Si nos vies si bien réglées étaient un jour brusquement bouleversées... Si le désir de fuir était si fort que seule la fatalité pouvait nous retenir. Si les lois du monde que nous connaissions étaient chamboulées et que nous soyons forcés de réapprendre ce que l'on ne veut pas accepter. Si nos souvenirs devaient soudainement nous échapper sans que nous puissions les en empêcher... Si quelqu'un s'amusait seulement à tirer les fils de notre histoire comme on manipule une marionnette...
Entre eux deux est l'histoire de cet homme et de cette femme qui attendent désespérément entre deux mondes, entre deux rives, entre eux deux que le marionnettiste décide de leur sort. Ce huis clos infernal, dans lequel les hommes deviennent les instruments de la mort poussant de cette façon les passions jusqu’à leur paroxysme, est un hymne à la vie et à l’amour, mêlant au théâtre l’art de la marionnette et la danse.
Un théâtre de rêve – une histoire de la vie.
J’ai toujours été intriguée par la mort. Enfant, je m’imaginais que les personnes devenues trop âgées rajeunissaient d’un seul coup pour revenir à l’état de nourrisson. Lorsque l’on m’a expliqué ce qu’était vraiment la mort, elle m’a fait peur et j’ai compris que c’était un sentiment partagé par beaucoup. Mais pourquoi avoir peur d’une chose que l’on ignore complètement ? Aucun témoin n’est revenu de l’au-delà nous raconter ce que l’on y vit, on n’en a que des images et des récits nés de nos fantasmes.
Entre eux deux… est mon fantasme de la mort, ou plutôt du monde dans lequel on attend qu’elle vienne nous chercher, un monde similaire au nôtre mais où les morts ne peuvent évoluer : ils le voient mais ne lui appartiennent pas. C’est une manière de rendre la mort plus familière, plus banale, plus douce et moins effrayante. Pour cette raison, la mort est matérialisée. C’est un personnage à part entière. Elle est attirante, agréable, douce et loin des clichés terrifiants que l’on se fait d’elle. Jamais elle ne parlera. Elle ne s’exprimera qu’avec son corps. Invisible aux yeux des personnages, elle est pourtant toujours en scène à séduire, au-delà de cet homme et de cette femme, nous, êtres humains qui la contemplons. C’est le personnage principal, le maître de cérémonie, sans elle, l’intrigue n’avance pas.
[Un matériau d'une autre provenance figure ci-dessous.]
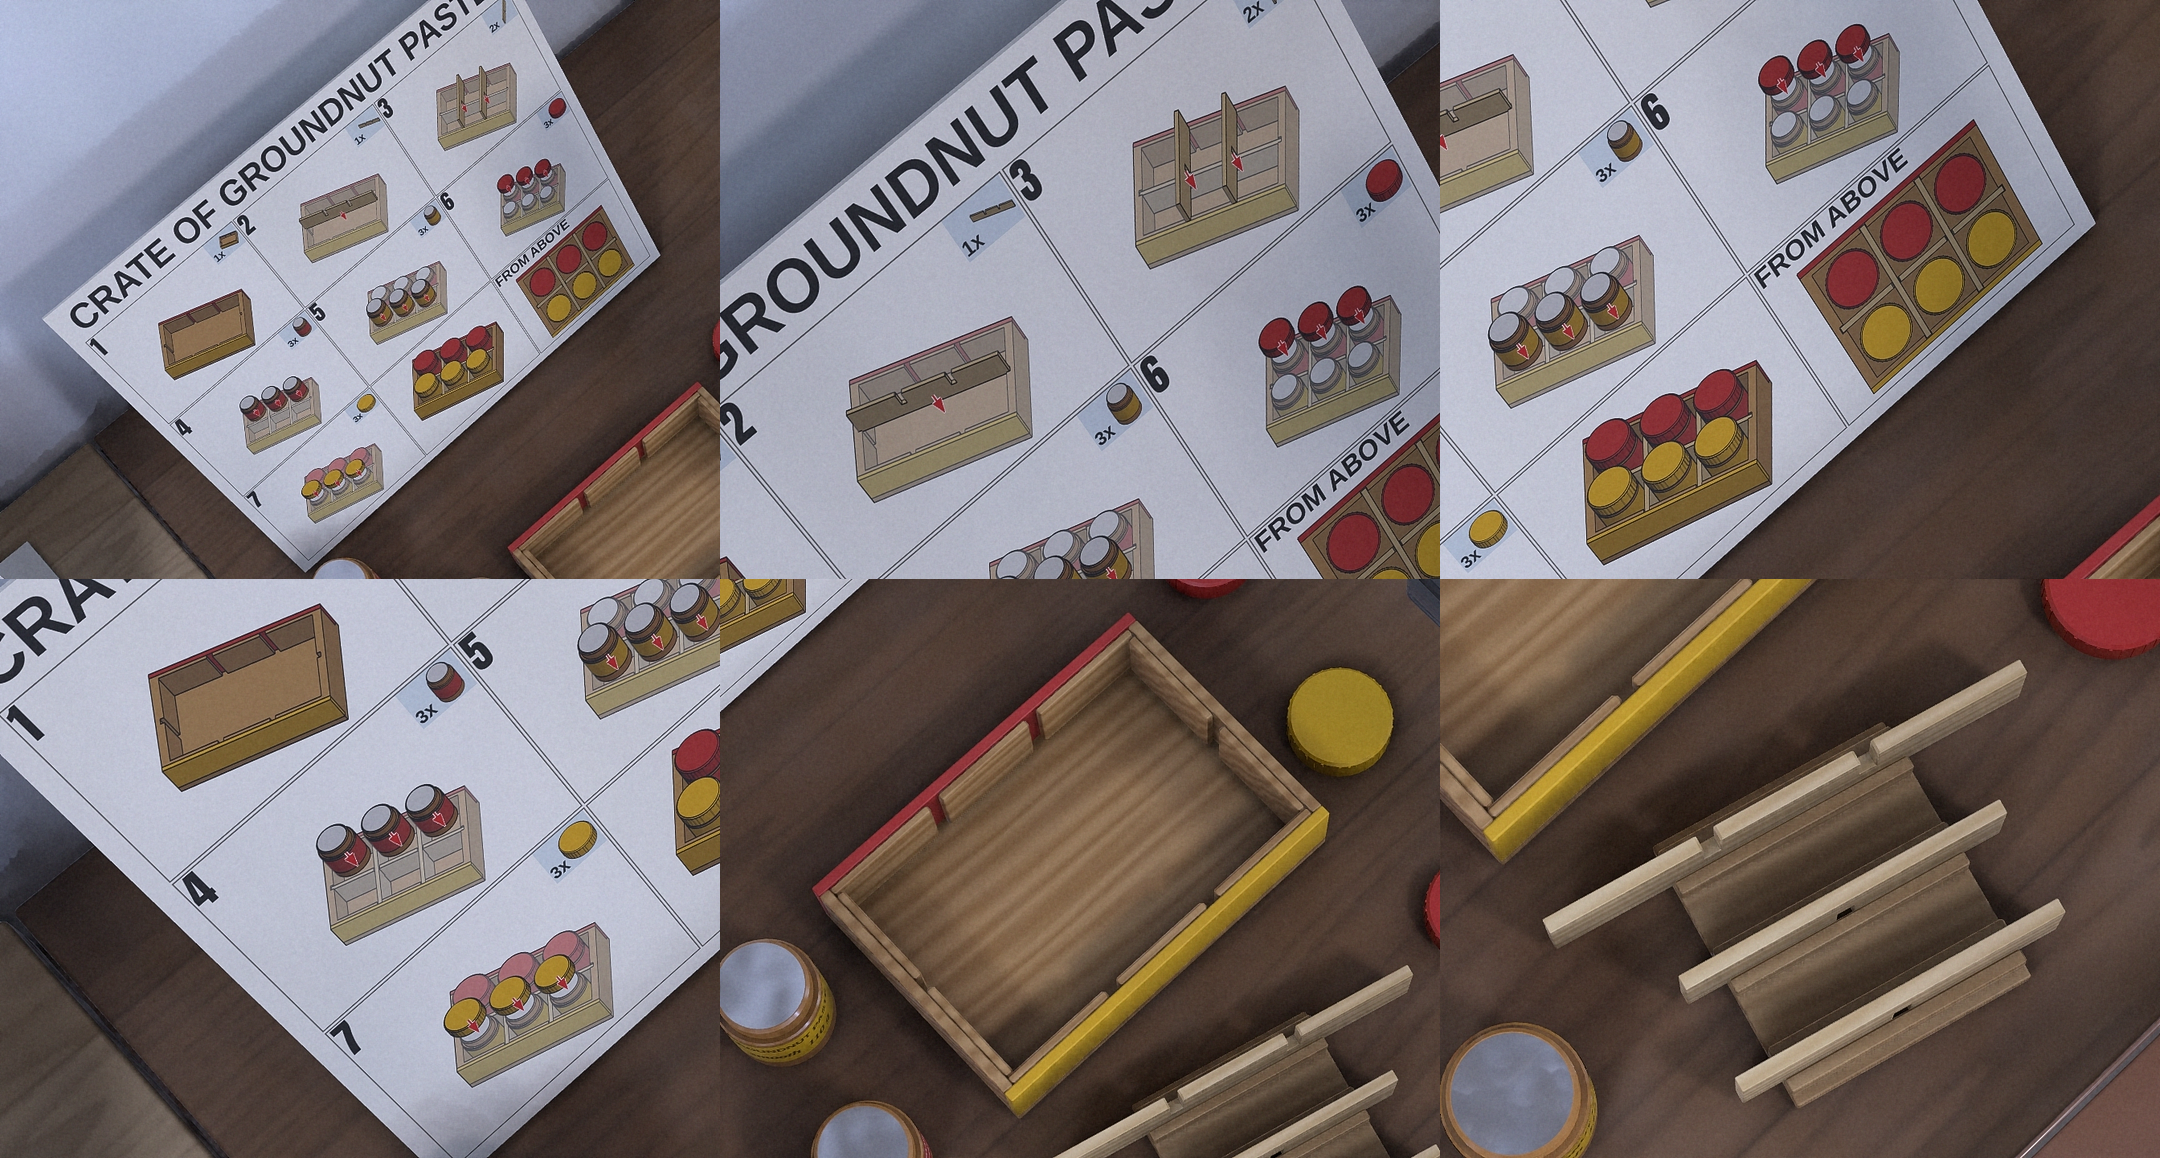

Elle est le marionnettiste qui tire les ficelles du jeu. Elle donne le pas aux deux autres protagoniste. C’est elle qui décide, qui commande. Elle ne désire que s’amuser et être aimée de ces humains qu’elle adore mais qui la repoussent sans arrêt. Ses sentiments sont bien réels et elle ne tue que par dépit. Peut-être parce qu’elle n’arrivera jamais à se mettre entre eux deux ?
Au-delà de cette peur pour la mort, Entre eux deux… dénonce l’horrible vérité qui est que nous vivons sans arrêt à ses côtés. Nombre de régions mondiales ne connaissent depuis des décennies que la guerre et la famine… Les gens y vivent avec la mort depuis leur naissance. Ils connaissent davantage la mort que la vie.
Aujourd’hui on découvre des maladies de plus en plus meurtrières et ravageuses. Aussi, plus qu’un hymne à la mort, Entre eux deux… est un hymne à la vie : il faut profiter de la chance d’être en vie avant que la mort ne nous tombe dessus. C’est la raison pour laquelle les deux personnages luttent pour rester en vie. Cette bataille se traduit par la volonté de vouloir garder leurs souvenirs. Ils s’accrochent à eux car c’est leur unique lien avec la vie. Lorsqu’ils se décideront à rompre avec leur vie passée et à couper le fil, ce ne sera que pour continuer à vivre sans ce qui fait de nous des êtres humains : la mémoire. La Mort sera leur mémoire. Elle la manipuleracomme bon lui semble.